- Born: 1917
- Died: 1988 (aged 70–71)
- Occupations: Carnatic music singer, musicologist
- Known for: Sangeetha Kalanidhi (1985)
- Awards: Sangeetha Kalanidhi (1985)

= S. Ramanathan (musician) =

Indian musician (1917–1988)

S. Ramanathan (1917–1988) was a Carnatic music singer and musicologist from India. He was awarded the Sangeetha Kalanidhi title in 1985 by Madras Music Academy.

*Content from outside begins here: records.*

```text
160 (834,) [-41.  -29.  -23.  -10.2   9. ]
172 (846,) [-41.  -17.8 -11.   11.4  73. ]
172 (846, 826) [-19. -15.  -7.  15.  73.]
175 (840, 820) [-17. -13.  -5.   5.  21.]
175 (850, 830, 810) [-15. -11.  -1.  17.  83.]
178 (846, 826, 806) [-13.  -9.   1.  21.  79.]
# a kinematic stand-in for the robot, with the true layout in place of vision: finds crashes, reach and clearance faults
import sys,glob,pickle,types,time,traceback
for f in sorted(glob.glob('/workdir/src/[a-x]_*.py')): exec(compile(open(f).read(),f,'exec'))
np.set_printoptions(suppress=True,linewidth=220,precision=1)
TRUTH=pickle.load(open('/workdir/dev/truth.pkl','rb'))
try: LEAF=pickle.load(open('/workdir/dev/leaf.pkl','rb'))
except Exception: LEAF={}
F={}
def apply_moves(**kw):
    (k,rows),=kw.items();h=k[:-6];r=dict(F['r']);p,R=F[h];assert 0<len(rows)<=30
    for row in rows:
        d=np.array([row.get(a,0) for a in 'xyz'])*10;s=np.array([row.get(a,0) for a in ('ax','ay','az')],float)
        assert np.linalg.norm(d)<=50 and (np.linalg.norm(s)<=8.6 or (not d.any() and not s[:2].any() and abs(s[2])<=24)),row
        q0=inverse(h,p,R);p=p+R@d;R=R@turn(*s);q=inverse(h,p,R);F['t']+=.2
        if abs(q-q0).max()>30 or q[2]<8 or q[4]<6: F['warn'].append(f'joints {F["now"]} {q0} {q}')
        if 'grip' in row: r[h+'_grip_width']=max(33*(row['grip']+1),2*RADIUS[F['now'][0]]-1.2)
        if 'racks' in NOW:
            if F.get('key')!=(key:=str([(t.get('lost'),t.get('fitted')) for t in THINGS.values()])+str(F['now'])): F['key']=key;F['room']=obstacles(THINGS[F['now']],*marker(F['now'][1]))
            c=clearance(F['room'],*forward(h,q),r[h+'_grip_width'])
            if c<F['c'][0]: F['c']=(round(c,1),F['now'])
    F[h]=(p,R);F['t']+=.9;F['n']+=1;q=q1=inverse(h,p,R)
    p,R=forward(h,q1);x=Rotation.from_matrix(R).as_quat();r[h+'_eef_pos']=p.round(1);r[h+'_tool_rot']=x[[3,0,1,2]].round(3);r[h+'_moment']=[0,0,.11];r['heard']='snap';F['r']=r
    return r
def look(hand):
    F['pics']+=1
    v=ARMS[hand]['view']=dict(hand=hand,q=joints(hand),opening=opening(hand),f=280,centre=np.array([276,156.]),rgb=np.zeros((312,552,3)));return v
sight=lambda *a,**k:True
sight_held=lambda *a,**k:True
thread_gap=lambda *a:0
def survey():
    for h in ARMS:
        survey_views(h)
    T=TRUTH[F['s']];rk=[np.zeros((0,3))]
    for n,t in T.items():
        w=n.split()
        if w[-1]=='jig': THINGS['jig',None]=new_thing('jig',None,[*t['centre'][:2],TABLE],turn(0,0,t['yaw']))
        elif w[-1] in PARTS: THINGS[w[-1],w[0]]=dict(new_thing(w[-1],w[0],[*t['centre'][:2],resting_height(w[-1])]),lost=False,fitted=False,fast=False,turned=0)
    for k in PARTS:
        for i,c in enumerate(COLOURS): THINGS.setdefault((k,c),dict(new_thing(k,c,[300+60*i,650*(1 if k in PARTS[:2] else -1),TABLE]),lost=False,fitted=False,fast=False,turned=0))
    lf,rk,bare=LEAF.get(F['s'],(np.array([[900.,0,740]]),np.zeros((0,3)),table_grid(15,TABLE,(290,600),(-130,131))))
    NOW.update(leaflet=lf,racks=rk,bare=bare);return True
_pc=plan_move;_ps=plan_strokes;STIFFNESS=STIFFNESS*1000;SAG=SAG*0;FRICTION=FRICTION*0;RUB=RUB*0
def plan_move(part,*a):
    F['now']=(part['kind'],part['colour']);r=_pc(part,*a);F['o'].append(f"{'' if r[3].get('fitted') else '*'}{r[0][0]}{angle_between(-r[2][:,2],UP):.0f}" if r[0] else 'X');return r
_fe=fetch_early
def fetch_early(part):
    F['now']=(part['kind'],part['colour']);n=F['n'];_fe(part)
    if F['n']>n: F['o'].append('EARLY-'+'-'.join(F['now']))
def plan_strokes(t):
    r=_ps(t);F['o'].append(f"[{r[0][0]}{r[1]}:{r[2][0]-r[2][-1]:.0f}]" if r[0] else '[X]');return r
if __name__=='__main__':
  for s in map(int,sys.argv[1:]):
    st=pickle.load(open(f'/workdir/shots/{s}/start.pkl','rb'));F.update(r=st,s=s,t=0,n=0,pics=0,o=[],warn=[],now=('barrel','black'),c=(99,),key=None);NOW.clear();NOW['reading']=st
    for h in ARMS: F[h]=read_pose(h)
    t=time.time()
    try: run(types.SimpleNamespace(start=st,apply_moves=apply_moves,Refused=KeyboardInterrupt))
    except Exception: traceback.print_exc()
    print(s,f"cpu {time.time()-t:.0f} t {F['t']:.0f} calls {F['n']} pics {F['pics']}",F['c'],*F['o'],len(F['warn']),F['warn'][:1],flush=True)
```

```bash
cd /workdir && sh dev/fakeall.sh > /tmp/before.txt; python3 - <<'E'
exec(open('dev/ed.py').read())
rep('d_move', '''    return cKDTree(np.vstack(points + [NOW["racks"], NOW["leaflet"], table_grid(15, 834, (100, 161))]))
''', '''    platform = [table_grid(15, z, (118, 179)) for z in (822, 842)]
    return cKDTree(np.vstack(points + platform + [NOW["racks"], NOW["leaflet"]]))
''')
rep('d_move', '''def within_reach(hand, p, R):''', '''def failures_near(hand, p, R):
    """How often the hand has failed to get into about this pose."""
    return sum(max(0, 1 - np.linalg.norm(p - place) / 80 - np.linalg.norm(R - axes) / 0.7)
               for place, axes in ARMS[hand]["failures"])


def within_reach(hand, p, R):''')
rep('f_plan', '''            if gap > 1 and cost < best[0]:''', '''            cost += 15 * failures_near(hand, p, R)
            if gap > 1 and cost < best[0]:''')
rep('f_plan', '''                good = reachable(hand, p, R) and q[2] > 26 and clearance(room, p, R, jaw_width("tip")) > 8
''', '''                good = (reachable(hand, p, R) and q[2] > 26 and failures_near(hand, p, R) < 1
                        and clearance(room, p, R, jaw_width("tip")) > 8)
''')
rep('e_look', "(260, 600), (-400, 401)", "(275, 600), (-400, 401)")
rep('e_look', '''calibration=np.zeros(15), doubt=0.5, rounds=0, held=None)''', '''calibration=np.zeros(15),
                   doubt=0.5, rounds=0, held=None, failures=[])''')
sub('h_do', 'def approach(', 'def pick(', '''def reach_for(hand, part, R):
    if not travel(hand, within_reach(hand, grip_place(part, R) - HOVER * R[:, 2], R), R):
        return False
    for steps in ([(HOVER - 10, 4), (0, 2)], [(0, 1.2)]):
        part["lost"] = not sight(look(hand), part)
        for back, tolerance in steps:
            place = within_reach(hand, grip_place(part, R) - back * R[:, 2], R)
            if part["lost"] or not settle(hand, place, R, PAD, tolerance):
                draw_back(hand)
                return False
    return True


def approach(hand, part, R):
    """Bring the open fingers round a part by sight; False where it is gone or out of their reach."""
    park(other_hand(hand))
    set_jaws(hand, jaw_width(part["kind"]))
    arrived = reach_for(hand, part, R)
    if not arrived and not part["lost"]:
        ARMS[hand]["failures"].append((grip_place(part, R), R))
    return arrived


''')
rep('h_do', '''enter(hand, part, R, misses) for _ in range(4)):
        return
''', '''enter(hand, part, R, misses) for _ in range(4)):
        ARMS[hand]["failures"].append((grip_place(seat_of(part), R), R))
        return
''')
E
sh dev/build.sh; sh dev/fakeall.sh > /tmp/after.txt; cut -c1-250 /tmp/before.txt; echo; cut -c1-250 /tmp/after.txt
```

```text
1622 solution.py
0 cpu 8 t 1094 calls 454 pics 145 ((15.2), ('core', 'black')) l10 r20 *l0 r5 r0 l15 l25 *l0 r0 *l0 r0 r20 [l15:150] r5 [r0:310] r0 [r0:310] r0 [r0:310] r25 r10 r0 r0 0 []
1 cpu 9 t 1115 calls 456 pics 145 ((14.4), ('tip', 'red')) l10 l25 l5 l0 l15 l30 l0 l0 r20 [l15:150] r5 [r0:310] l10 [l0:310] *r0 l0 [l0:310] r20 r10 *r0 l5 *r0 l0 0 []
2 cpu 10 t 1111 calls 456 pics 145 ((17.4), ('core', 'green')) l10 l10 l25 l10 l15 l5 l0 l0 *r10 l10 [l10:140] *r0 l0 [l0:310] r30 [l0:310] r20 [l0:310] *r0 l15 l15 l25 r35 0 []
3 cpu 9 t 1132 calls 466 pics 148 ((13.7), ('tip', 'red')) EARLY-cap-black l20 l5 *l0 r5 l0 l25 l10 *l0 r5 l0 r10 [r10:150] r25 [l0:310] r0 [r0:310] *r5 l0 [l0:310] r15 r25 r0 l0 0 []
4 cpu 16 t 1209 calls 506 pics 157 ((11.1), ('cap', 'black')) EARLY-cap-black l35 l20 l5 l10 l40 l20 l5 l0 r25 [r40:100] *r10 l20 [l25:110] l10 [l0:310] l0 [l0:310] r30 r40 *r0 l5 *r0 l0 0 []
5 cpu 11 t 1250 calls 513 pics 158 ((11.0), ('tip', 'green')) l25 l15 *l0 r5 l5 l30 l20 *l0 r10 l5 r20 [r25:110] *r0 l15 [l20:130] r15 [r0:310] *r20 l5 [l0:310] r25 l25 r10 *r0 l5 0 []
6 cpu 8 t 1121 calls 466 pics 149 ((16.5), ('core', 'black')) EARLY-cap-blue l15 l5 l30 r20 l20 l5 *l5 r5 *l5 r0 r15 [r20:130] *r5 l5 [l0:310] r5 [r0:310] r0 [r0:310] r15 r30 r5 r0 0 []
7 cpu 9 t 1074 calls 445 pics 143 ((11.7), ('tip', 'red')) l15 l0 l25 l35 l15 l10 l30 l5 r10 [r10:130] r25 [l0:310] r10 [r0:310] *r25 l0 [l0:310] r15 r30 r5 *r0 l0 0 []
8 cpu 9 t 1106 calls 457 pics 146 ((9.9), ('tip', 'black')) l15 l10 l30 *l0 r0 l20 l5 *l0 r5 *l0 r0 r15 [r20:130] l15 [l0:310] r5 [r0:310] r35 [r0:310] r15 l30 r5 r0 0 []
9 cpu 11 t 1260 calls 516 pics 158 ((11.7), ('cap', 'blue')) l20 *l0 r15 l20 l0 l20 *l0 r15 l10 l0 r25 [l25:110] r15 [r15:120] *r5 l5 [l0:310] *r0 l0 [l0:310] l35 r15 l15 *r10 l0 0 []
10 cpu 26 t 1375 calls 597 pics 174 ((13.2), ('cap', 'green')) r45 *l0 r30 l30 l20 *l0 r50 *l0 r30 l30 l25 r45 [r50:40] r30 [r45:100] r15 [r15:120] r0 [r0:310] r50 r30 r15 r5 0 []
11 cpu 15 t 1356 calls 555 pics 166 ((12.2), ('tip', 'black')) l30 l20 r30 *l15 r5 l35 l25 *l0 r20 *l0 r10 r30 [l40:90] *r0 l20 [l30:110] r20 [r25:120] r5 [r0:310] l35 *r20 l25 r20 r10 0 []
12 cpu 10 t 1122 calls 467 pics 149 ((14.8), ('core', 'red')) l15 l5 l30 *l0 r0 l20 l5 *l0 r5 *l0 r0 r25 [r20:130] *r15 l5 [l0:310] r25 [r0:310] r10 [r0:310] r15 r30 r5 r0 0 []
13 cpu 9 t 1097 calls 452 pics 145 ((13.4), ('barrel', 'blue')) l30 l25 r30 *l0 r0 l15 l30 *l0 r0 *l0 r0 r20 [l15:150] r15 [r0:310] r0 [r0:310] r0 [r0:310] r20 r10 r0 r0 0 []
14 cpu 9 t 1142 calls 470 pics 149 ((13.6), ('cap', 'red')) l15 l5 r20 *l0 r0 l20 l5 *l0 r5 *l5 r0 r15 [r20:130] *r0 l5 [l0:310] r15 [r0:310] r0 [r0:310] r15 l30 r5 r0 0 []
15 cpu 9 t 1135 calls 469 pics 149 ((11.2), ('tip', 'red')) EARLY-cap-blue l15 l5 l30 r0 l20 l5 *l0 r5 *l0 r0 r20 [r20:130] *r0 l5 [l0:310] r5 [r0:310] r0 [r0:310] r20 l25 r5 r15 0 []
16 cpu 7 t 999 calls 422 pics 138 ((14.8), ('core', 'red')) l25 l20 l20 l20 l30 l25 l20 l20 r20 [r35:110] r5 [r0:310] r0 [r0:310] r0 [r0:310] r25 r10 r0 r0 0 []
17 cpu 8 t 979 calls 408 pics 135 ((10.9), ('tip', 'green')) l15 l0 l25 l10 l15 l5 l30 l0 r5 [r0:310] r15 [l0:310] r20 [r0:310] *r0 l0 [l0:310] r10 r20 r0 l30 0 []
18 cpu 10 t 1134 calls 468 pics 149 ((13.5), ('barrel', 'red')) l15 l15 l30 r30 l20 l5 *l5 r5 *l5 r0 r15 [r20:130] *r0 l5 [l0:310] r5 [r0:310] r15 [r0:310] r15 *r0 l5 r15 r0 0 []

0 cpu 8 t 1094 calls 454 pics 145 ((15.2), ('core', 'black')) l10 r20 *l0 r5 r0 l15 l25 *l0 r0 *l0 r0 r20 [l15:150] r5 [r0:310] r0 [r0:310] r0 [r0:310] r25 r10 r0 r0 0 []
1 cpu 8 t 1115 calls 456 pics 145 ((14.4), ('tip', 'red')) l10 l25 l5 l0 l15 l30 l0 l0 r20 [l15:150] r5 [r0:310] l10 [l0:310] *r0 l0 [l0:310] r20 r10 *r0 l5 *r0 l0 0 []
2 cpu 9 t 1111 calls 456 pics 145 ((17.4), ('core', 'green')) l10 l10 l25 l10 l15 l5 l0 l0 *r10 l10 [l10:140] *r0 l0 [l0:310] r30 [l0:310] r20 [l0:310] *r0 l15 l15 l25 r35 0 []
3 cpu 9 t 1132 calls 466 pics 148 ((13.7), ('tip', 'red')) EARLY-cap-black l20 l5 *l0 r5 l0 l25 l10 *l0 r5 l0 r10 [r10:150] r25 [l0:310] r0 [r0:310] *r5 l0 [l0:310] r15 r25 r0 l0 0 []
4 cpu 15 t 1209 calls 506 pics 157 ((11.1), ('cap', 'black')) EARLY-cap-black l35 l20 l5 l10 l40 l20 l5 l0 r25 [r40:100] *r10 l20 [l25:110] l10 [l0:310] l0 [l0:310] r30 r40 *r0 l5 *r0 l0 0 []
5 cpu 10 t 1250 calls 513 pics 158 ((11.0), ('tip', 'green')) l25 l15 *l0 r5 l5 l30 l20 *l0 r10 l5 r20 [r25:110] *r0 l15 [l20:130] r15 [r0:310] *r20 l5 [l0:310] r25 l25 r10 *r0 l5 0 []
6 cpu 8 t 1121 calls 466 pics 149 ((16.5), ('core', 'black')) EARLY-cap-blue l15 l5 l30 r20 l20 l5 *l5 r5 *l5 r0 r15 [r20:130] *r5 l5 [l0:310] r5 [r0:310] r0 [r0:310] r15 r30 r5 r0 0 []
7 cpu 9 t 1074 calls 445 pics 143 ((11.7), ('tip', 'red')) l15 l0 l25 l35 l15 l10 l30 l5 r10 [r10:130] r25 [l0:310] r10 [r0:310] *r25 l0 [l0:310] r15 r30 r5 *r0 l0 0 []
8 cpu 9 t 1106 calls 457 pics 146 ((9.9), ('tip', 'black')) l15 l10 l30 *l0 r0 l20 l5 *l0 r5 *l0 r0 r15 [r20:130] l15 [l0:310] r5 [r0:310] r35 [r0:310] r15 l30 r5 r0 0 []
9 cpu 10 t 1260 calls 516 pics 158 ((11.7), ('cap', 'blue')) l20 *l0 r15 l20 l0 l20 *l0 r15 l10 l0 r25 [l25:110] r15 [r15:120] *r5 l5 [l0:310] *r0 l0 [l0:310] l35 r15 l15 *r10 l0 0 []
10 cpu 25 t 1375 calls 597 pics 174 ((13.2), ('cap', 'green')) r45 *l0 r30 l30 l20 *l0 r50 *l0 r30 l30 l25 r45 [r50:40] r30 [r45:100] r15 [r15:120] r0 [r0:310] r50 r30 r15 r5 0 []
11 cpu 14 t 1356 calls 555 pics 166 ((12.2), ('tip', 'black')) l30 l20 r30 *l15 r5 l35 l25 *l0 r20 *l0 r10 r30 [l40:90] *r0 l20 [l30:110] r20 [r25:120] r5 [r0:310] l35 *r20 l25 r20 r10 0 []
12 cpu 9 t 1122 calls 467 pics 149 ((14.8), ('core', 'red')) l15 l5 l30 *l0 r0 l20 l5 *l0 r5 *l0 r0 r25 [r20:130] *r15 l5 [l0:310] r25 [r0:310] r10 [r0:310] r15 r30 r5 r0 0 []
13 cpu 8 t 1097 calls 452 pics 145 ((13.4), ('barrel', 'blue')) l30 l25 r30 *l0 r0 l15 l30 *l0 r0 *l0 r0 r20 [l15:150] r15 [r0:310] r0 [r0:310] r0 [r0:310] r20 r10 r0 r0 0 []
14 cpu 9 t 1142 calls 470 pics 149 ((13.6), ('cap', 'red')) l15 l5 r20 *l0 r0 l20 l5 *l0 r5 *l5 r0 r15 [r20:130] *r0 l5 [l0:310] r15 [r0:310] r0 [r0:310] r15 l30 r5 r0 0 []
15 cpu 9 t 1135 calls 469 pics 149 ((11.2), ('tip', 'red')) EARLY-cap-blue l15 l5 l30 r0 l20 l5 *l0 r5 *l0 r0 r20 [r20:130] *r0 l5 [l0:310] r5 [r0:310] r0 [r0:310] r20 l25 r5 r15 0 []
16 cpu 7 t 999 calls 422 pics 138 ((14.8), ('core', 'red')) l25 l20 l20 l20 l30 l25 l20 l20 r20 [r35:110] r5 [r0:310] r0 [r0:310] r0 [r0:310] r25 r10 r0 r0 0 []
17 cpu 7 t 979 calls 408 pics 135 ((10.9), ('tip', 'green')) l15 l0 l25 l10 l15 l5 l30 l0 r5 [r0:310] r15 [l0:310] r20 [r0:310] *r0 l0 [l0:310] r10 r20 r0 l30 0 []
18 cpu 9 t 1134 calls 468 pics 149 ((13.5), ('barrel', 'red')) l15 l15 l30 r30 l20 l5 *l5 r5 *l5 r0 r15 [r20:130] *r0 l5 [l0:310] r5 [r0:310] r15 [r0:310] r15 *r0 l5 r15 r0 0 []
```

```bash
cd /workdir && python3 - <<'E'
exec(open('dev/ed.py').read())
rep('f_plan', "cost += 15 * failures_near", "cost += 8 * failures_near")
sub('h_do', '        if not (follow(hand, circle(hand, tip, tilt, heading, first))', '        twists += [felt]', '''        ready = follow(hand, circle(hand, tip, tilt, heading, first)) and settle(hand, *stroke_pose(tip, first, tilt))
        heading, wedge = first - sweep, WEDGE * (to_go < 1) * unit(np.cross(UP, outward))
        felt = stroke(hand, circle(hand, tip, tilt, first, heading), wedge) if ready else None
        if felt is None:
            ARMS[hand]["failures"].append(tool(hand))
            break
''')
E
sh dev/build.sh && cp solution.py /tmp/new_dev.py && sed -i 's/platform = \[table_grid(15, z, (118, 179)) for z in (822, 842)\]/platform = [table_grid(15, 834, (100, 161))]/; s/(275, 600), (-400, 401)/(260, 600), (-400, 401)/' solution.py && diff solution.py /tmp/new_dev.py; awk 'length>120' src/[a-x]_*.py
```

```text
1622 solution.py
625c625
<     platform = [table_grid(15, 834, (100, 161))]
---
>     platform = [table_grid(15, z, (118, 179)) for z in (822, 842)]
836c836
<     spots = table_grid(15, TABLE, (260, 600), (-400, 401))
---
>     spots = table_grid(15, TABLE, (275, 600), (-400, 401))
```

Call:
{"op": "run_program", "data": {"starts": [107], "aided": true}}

He learned music from Tiger Varadachariar, Sabesa Iyer, Ponniah Pillai, and Sathur Krishna Iyengar. Post this, he also trained under Vidwan :Valadi Krishnaiyer known as "Kirthana Kutir" - Granary of Kirthanas for vocal music and Devakottai Narayana Iyengar for the veena and acquired proficiency in both fields.

He received a Ph.D. in ethnomusicology from Wesleyan University, Middletown, Connecticut, where he also taught.

He had disciples who have carved names for themselves such as P. Unnikrishnan, S. Sowmya, Savithri Sathyamurthy, Anuradha Subramanian, Seetha Narayanan, Vasumathi Nagarajan, Sukanya Raghunathan (veena), his daughter Geetha Ramanathan Bennett (veena player and a short story writer in Tamil) and her husband Frank Bennett, Vidya Hariharan (veena and vocal), Thiagarajan/Raju (Vocal), Banumathy Raghuraman (veena), Latha Radhakrishnan (violin and vocal), Padma Gadiyar (veena), Vanathy Raghuraman (Vocal), and the Krishnan Sisters (Padmapriya (veena and vocal), Harini (vocal) and Subhapriya (vocal).

He also composed many varnams and kritis, which have been popularized by his disciples. The American ethnomusicologist David Nelson studied with him.

In 1981 Ramanathan released an album of Carnatic music, Navagraha Krtis (The 9 Planets), Cāturdaṡa Rāgamālika (The 14 Worlds) and Srī Gurunā: By Muttuswāmī Dīkṣitar (1775-1835), on Folkways Records.